Given the data showing altered fibrin clot properties in patients with venous thromboembolism  and ischemic stroke , we performed plasma fibrin structure/function analysis , which demonstrated markedly altered fibrin clot characteristics, including reduced clot permeability (a marker of pore size, Ks) and compaction (a marker of clot stiffness) combined with faster clot formation (shorter lag phase of fibrin formation) and impaired clot lysis (prolonged lysis time and slower rate of D-dimer release from clots) as compared to values obtained for anticoagulated patients with distal deep vein thrombosis (Table I).
Traditional cardiovascular risk factors explain arterial thrombosis in older patients , especially after interventions . In young patients without cardiac risk factors, mostly arterial thrombotic events occurred related to atrial fibrillation or factor V Leiden. Thrombophilia screening fails to identify predisposing factors in 30% to 50% of idiopathic thrombosis patients . A new risk factor for prothrombotic events revealed in venous thromboembolism, altered fibrin clot properties, is rarely described in patients with arterial thrombosis .
This study is the first to demonstrate AAT in a man with altered clot properties and reduced susceptibility to lysis. In the search for any cause of AAT in the patient with negative thrombophilia screening, abnormal features of plasma fibrin clot structure/function were detected. The propensity to faster formation of compact fibrin clots is associated with resistance to fibrinolysis, as evidenced by longer lysis time and lower lysis rate (Table I). By analogy to cryptogenic venous thrombosis  or stroke , such properties could also explain the occurrence of unexplained arterial thrombosis.
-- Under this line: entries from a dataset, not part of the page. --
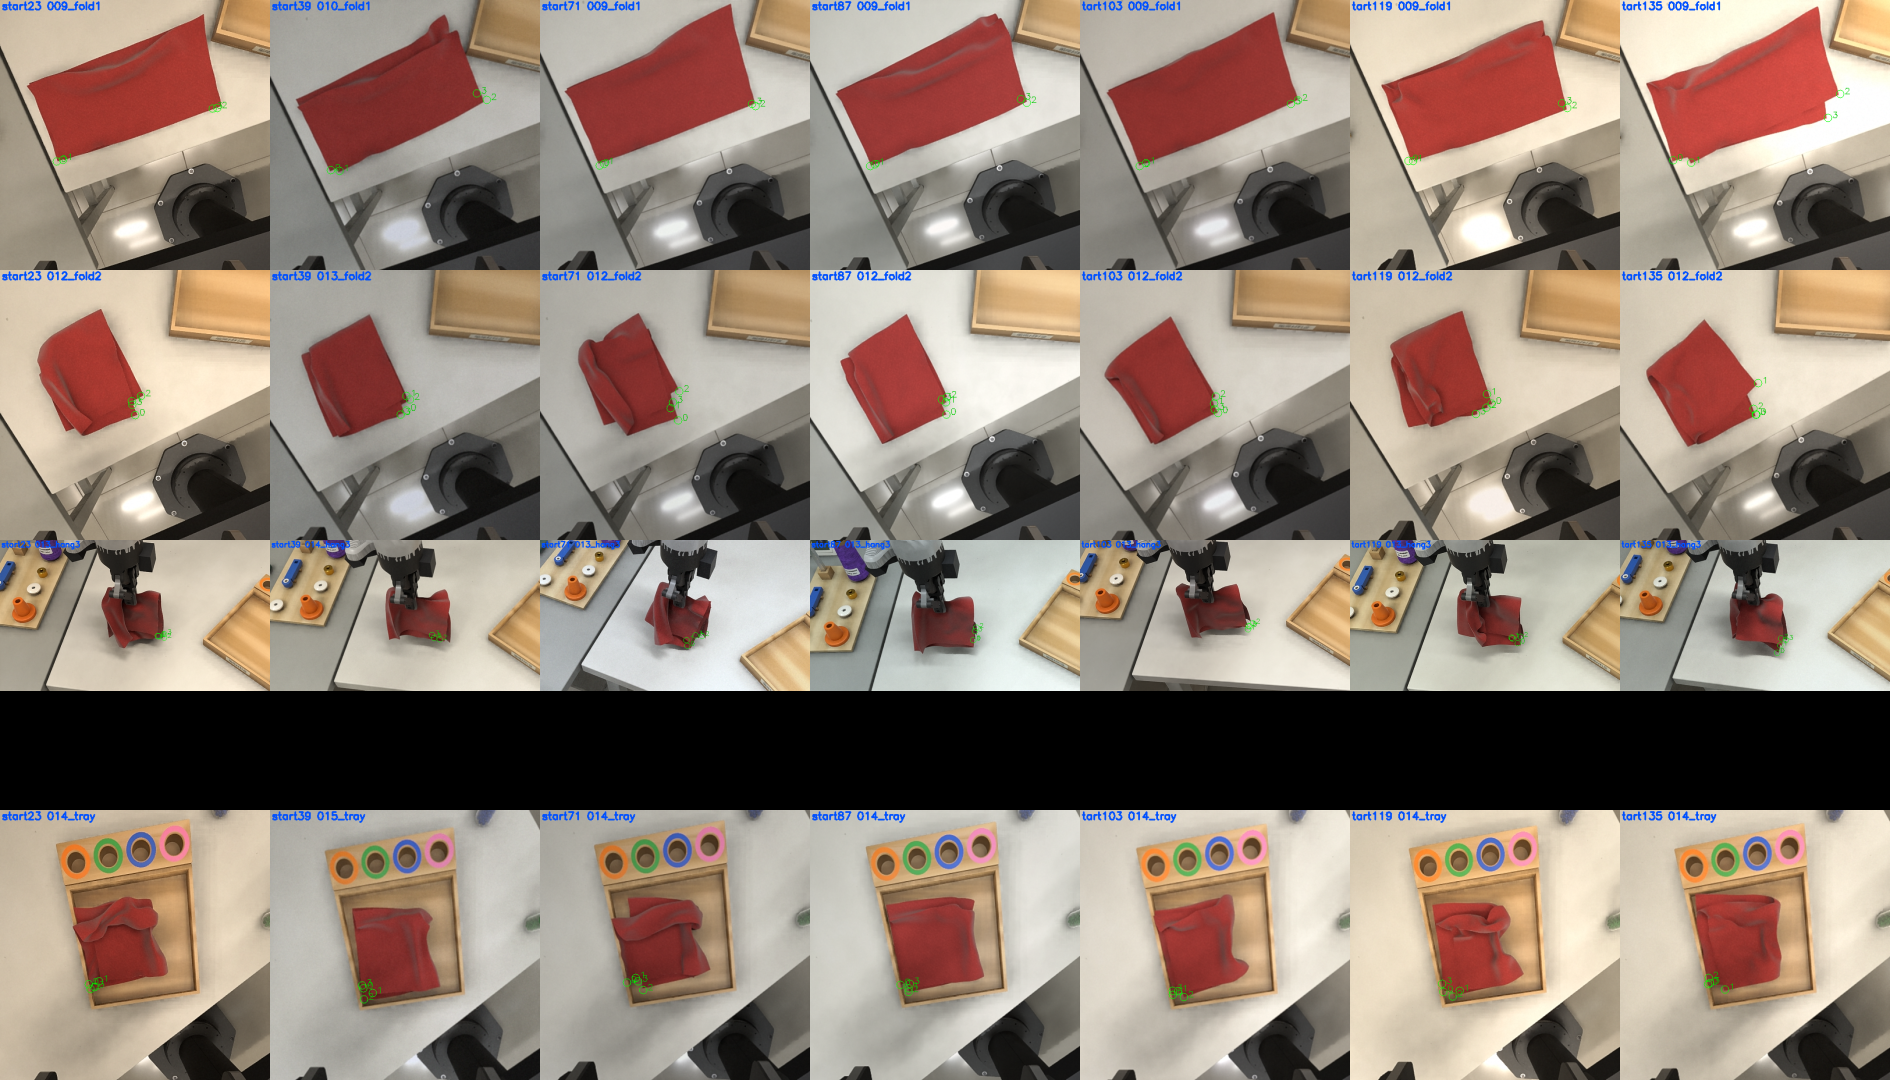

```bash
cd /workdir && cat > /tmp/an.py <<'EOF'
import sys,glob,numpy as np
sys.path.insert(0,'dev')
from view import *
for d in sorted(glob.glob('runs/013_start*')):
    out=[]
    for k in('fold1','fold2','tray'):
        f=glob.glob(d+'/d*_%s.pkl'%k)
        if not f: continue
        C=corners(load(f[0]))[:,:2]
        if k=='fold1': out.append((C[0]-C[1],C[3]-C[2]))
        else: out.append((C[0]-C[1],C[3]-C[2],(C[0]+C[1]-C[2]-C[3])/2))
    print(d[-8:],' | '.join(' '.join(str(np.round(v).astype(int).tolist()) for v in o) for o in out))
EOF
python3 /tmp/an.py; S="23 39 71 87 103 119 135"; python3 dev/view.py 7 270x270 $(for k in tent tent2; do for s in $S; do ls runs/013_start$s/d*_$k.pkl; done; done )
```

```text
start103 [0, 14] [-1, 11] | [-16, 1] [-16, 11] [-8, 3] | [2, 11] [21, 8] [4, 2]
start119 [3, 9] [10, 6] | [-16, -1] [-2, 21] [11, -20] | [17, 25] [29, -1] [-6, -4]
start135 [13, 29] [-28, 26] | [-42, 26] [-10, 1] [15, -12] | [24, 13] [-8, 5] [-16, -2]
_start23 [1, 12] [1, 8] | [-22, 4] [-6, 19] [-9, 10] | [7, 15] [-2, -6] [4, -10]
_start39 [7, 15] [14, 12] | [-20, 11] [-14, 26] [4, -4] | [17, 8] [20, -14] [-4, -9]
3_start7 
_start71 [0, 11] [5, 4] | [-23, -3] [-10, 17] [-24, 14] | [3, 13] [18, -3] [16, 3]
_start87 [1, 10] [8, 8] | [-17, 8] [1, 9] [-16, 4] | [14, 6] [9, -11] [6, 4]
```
Moreover, altered fibrin clot structure/function may be associated with an unusual location of thrombus formation.
Mechanisms underlying the fibrin clot characteristics in the current patient remain unclear and most likely combine environmental as well as genetic factors . Although a positive familial history of AAT suggests a genetic background, we cannot definitely rule out in our patient other factors such as inflammatory, lipoprotein (a) (not measured in the present study) , or the effect of platelets and blood cells. An influence of other as yet unidentified genetic factors is also suggested.
It is unknown whether prolonged heparin administration, thrombolysis, high-intensity anticoagulant or a surgical excision is the best therapeutic option in such cases. Our study supports VKA therapy in AAT as shown in previous reports . This approach is likely to prevent thrombus recurrence and its embolic complications. Our patient was also successfully treated with VKA since low thrombin activity during stable anticoagulation facilitates clot lysis.
In conclusion, the current report suggests that unfavorable fibrin clot features predispose to unexplained arterial thrombosis and embolism in young patients without thrombophilic factors, thus representing potential novel risk factors for thrombosis at untypical locations.